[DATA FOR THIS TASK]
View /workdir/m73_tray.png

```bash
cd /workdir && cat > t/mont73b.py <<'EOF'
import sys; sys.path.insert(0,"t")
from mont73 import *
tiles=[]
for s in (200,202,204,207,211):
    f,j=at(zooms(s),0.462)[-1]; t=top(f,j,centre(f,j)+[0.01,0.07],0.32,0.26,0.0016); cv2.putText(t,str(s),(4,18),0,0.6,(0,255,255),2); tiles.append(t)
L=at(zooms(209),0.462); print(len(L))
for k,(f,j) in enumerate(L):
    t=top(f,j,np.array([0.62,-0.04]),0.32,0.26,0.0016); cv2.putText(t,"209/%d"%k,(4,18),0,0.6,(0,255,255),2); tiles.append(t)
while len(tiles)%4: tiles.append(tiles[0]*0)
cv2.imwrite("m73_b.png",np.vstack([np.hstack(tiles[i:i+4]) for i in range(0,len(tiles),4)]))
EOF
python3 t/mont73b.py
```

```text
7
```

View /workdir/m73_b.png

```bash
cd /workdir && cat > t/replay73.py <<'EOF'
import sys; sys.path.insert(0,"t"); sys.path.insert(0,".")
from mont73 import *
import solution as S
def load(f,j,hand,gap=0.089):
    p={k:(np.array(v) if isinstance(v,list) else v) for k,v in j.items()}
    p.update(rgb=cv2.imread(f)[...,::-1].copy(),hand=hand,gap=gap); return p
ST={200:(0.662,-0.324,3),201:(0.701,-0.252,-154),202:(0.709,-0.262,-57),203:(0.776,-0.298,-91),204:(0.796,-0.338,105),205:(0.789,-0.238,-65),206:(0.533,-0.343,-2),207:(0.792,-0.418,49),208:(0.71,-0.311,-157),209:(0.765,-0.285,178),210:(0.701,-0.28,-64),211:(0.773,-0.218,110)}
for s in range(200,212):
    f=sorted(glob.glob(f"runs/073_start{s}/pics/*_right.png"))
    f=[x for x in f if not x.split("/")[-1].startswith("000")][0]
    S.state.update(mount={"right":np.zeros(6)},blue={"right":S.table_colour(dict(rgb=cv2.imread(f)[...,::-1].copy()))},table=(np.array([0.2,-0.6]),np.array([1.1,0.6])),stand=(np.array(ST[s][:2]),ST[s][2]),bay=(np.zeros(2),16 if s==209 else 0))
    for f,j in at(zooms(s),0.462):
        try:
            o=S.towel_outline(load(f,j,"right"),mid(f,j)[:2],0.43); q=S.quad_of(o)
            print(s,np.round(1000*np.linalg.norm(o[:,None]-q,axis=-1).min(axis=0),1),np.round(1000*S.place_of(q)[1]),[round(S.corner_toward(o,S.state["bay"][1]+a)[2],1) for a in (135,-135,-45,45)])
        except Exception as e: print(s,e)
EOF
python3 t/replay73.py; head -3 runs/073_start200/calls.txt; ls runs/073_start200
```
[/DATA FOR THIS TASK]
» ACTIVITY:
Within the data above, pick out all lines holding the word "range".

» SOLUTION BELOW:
cv2.imwrite("m73_b.png",np.vstack([np.hstack(tiles[i:i+4]) for i in range(0,len(tiles),4)]))
for s in range(200,212):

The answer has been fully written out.